Marznący deszcz i gołoledź próbowały pokrzyżować plany organizatorów Koncertu Kolęd i Pastorałek w Kościele Garnizonowym p.w. NMP w Gnieźnie. Nie pokrzyżowało to jednak planów organizatorów koncertu, którymi byli: dowódca 3. Skrzydła Lotnictwa Transportowego płk dypl. pil. Sławomir Żakowski i proboszcz parafii ks. kapelan ppłk Piotr Gibasiewicz. Z zapowiadanej 40-osobowej Orkiestry Reprezentacyjnej Sił Powietrznych z Poznania dotarło tylko pięciu muzyków, na czele z jej kierownikiem i dyrygentem mjr Pawłem Joksem. Nie przeszkodziło to jednak muzykom w pokazaniu pięknego spektaklu.

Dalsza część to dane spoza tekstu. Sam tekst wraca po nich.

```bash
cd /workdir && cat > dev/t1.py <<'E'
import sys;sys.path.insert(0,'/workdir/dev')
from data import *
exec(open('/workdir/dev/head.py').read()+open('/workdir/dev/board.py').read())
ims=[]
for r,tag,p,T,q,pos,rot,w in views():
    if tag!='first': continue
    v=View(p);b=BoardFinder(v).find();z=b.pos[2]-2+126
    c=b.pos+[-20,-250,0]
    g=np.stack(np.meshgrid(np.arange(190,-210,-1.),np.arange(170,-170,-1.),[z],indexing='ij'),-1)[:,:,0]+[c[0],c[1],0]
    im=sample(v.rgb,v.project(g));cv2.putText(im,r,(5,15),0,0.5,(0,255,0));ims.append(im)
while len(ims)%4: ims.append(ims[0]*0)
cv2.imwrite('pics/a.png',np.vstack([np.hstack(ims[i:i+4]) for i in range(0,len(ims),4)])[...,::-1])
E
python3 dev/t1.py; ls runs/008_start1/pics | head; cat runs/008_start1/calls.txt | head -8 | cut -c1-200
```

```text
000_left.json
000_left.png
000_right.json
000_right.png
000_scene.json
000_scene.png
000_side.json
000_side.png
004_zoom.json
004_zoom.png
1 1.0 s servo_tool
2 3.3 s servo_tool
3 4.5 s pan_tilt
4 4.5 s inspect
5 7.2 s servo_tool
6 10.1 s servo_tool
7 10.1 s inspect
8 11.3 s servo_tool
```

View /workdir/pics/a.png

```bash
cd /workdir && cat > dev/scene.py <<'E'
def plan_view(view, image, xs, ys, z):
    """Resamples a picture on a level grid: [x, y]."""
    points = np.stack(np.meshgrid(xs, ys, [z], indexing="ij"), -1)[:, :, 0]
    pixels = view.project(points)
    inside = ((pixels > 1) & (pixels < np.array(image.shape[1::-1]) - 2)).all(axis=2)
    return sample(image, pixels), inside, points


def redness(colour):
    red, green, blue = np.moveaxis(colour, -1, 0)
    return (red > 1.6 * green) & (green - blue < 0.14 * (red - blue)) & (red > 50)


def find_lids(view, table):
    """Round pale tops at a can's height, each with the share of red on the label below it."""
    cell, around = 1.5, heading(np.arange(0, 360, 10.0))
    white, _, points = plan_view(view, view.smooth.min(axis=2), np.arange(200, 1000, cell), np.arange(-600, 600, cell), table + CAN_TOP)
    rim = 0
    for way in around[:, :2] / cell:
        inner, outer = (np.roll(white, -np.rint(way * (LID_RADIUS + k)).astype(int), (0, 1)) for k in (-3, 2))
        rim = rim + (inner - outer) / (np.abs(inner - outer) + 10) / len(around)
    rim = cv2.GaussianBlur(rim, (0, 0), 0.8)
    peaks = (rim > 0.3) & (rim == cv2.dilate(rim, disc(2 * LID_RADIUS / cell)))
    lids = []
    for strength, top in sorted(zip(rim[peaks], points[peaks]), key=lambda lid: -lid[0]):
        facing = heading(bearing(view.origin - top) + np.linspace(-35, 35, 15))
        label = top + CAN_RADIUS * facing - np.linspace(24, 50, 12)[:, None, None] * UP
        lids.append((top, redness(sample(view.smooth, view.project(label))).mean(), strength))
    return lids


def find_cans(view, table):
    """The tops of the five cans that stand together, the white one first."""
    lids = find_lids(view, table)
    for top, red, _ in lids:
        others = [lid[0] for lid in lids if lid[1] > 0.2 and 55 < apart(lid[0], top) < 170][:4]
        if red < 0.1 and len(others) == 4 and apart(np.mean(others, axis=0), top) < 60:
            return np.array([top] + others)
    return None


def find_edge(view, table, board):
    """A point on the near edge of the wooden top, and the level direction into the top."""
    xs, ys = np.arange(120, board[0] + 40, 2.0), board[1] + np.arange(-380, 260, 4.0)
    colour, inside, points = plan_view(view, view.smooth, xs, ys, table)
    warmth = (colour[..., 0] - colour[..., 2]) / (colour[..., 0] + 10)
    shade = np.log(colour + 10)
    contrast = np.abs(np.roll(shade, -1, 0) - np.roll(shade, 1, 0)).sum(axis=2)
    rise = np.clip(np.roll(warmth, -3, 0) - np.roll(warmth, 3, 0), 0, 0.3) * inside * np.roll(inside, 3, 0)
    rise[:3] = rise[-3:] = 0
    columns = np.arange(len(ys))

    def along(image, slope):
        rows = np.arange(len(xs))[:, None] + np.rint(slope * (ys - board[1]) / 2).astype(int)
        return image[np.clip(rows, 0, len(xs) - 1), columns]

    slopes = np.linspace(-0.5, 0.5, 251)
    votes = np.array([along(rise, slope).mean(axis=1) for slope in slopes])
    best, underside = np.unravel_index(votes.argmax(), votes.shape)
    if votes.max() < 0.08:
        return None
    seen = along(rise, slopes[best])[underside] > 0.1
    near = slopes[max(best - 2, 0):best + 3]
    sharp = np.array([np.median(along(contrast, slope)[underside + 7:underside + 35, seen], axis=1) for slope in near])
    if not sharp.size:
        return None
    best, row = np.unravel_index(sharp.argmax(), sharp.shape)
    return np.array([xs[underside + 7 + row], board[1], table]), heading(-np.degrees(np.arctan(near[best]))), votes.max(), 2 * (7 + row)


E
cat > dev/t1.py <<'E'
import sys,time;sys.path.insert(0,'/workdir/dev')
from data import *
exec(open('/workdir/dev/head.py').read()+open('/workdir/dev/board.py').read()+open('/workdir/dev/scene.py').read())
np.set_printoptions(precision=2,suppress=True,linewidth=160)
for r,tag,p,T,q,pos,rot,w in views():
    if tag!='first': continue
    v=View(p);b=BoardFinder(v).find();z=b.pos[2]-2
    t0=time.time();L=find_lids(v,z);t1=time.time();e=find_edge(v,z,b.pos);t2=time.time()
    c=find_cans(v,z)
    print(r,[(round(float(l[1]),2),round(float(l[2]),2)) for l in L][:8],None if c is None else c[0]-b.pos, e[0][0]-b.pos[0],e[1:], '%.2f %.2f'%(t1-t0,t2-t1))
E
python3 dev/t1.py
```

Znów, jak rok temu, była piękna oprawa słowna w wykonaniu mjr Joksa, pełne liryki lub ekspresji wykonania kolęd i szybko płynący czas. Czas wyjątkowy, bo w przywróconej przez muzyków atmosferze Świąt Bożego Narodzenia. Do skromnego składu dętego kilkukrotnie dołączał solista – grający na saksofonie Antek Woźniak. Antek jest uczniem I klasy Samorządowej Szkoły Muzycznej w Tarnowie Podgórnym. Na zapleczu, w zakrystii, towarzyszyła mu jego nauczycielka Paulina Wasylków, a na widowni rodzice. To usprawiedliwione wsparcie, bowiem nie każdy w jego wieku ma okazję grać dla wojskowych dowódców, przedstawicieli władz i przede wszystkim dla
Major Joks w charakterystycznym dla siebie stylu przeprowadził publiczność przez kolejne kolędy opowiadając przy tym anegdoty z własnej przeszłości jak i inne przypowieści związane z narodzeniem Pana. Jego talent docenił sam Prymas Senior, który – dziękując za zaproszenie na koncert i wykonanie kolęd w oprawie wojskowej orkiestry stwierdził, że w sprawach religijnych już wszystko powiedziano w trakcie wykonania kolejnych utworów. Zapewnił również, że organizatorzy i wykonawcy mogą już teraz liczyć na jego obecność w przyszłym roku.
Na zakończenie wszystkim obecnym, zarówno wykonawcom jak i zebranej publiczności oraz gościom podziękował za przybycie i udział główny inicjator koncertu płk. Żakowski. Powiedział jednocześnie, że w ten oto sposób żegna się z Pierwszą Stolicą Polski, bowiem decyzją przełożonych za kilka dni przestanie być dowódcą 3. Skrzydła i przeniesie się do trzeciej stolicy – Warszawy, aby tam objąć nowe stanowisko służbowe. Zapewniamy, że jego podwładni będą kontynuować organizację kolejnych koncertów tym bardziej, że już się nauczyli, aby na kolejne koncerty nie zapomnieć zaprosić także ładnej pogody.